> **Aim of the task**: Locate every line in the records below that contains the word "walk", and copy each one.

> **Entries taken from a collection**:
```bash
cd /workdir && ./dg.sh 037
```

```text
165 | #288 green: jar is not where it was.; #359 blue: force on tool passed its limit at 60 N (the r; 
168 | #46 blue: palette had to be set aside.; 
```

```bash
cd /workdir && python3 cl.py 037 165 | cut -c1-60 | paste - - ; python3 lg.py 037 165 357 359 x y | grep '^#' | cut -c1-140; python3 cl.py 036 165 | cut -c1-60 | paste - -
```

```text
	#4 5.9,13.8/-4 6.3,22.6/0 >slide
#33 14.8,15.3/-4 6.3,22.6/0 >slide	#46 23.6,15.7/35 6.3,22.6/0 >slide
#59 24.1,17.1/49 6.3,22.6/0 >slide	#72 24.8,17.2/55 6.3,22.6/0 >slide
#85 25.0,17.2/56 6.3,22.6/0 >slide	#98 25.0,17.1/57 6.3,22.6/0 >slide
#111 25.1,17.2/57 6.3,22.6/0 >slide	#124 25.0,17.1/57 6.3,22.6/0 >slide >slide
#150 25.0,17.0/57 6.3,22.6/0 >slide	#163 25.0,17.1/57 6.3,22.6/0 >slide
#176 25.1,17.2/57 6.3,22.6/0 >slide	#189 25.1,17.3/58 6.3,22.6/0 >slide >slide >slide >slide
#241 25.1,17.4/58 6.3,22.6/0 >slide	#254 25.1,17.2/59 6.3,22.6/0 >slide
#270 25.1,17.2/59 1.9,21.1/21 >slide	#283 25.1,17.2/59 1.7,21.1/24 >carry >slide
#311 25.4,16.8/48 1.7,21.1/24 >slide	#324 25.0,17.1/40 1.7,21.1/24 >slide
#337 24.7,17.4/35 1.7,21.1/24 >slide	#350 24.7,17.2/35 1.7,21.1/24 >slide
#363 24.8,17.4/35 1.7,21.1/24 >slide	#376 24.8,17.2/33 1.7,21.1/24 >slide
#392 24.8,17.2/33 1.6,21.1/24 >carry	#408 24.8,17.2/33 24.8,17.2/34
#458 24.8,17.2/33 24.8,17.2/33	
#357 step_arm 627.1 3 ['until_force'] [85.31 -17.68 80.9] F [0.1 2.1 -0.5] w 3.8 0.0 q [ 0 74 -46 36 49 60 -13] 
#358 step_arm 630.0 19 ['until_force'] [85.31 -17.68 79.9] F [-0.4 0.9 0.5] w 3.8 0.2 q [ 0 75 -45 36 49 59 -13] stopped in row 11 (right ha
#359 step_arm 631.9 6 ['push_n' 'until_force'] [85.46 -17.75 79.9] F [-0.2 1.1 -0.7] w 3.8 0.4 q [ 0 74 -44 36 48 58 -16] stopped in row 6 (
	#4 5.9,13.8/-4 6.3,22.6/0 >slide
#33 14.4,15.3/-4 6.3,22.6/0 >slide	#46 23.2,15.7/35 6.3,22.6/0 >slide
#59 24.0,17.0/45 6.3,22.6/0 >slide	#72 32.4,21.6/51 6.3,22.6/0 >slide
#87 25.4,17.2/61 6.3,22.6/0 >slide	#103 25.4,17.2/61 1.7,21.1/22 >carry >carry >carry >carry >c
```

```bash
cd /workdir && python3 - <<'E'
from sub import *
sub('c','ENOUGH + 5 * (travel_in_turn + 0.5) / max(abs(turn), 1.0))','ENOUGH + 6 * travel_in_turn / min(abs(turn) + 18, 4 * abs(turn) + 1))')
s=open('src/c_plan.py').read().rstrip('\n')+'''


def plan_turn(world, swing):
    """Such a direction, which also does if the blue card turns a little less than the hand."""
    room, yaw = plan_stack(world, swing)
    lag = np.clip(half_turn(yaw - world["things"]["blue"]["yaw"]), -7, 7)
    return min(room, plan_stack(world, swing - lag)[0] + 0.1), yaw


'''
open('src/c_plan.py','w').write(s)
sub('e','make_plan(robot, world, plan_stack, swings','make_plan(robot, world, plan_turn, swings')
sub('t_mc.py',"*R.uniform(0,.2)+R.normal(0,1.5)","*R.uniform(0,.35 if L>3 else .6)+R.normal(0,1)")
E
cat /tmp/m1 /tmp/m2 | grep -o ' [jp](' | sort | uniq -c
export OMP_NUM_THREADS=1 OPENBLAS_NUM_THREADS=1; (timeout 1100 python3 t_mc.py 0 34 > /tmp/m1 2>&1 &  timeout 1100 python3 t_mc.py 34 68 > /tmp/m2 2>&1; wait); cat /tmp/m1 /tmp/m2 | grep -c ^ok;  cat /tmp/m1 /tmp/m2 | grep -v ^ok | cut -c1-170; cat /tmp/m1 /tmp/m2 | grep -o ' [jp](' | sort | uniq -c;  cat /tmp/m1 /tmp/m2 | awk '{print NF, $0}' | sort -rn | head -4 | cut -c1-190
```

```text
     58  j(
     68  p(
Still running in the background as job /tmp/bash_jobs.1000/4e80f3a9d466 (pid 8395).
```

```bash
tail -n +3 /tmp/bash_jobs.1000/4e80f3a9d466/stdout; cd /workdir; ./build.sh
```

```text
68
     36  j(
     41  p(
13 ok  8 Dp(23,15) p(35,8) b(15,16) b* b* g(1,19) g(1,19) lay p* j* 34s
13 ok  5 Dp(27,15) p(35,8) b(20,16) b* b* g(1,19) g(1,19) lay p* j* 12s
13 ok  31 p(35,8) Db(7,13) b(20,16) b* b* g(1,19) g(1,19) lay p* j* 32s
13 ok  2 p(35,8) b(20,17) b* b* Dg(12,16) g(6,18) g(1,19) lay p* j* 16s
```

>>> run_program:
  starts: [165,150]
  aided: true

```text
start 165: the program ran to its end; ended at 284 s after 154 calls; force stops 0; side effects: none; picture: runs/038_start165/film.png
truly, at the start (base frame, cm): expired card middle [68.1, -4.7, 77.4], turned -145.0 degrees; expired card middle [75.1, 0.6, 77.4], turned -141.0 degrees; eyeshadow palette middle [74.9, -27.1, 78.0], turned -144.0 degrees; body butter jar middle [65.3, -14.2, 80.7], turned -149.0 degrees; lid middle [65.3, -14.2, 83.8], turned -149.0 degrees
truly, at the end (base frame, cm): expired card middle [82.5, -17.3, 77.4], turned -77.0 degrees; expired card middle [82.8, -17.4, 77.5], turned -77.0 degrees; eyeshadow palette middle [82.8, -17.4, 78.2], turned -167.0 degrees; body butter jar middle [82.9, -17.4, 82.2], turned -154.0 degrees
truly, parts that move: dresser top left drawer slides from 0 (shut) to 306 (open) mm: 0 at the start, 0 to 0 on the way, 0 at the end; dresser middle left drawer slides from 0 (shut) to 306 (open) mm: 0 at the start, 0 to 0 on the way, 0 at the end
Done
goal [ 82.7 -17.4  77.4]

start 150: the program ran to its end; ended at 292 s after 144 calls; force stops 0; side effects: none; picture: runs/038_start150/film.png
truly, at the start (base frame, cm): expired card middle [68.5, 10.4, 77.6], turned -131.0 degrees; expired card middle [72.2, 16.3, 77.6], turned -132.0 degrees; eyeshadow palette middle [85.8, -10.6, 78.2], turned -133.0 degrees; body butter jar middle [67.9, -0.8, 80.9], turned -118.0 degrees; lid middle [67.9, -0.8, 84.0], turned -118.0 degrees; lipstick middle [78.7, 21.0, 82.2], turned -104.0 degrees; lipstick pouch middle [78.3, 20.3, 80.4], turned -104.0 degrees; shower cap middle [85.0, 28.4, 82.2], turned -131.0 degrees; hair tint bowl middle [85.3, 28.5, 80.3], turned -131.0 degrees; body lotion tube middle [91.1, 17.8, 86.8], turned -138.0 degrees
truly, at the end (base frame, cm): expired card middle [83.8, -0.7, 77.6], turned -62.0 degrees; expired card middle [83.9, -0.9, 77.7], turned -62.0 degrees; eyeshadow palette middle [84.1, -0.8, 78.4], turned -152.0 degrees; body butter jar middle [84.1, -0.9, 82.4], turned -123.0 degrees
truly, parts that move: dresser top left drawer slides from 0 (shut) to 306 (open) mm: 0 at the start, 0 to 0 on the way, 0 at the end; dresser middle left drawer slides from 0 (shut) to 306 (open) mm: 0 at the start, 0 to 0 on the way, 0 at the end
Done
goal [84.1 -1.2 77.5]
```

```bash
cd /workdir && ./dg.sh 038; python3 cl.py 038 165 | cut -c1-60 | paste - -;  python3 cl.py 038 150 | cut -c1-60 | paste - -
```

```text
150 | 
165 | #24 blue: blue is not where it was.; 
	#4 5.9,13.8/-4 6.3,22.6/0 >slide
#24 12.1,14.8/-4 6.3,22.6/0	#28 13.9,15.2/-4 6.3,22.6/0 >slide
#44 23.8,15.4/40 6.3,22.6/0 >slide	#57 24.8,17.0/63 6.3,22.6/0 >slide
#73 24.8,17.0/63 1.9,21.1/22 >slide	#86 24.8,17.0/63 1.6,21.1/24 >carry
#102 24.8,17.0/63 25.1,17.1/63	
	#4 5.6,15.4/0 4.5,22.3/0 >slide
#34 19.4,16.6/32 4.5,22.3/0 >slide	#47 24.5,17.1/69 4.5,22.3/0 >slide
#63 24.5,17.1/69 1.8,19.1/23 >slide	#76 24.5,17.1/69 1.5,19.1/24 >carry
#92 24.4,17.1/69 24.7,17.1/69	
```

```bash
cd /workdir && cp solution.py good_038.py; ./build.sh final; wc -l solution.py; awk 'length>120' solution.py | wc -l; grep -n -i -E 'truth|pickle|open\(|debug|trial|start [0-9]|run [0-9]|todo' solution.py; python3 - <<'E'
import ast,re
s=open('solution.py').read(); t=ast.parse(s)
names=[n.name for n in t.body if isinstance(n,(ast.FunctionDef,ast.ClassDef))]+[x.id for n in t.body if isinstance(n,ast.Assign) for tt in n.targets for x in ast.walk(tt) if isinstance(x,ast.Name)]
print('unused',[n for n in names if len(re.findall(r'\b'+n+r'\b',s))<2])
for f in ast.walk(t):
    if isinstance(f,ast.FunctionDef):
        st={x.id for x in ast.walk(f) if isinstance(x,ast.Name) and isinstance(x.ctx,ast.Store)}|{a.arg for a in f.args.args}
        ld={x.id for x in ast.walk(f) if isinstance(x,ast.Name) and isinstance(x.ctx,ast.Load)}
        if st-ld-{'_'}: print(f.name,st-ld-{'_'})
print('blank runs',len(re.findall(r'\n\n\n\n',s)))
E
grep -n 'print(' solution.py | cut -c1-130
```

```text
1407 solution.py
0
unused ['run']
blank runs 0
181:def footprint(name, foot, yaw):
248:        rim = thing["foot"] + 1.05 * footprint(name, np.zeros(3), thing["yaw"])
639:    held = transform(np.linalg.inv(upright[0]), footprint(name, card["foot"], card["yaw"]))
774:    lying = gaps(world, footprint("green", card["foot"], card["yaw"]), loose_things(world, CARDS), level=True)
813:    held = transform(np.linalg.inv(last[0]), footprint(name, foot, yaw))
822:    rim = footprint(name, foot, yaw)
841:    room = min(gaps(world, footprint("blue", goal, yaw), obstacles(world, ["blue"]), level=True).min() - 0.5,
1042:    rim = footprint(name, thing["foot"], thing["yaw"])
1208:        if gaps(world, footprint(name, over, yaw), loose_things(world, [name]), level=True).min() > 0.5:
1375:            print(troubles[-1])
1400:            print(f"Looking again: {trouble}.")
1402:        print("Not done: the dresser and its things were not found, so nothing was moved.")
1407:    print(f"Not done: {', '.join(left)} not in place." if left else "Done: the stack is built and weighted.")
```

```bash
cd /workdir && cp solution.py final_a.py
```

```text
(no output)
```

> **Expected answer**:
names=[n.name for n in t.body if isinstance(n,(ast.FunctionDef,ast.ClassDef))]+[x.id for n in t.body if isinstance(n,ast.Assign) for tt in n.targets for x in ast.walk(tt) if isinstance(x,ast.Name)]
for f in ast.walk(t):
        st={x.id for x in ast.walk(f) if isinstance(x,ast.Name) and isinstance(x.ctx,ast.Store)}|{a.arg for a in f.args.args}
        ld={x.id for x in ast.walk(f) if isinstance(x,ast.Name) and isinstance(x.ctx,ast.Load)}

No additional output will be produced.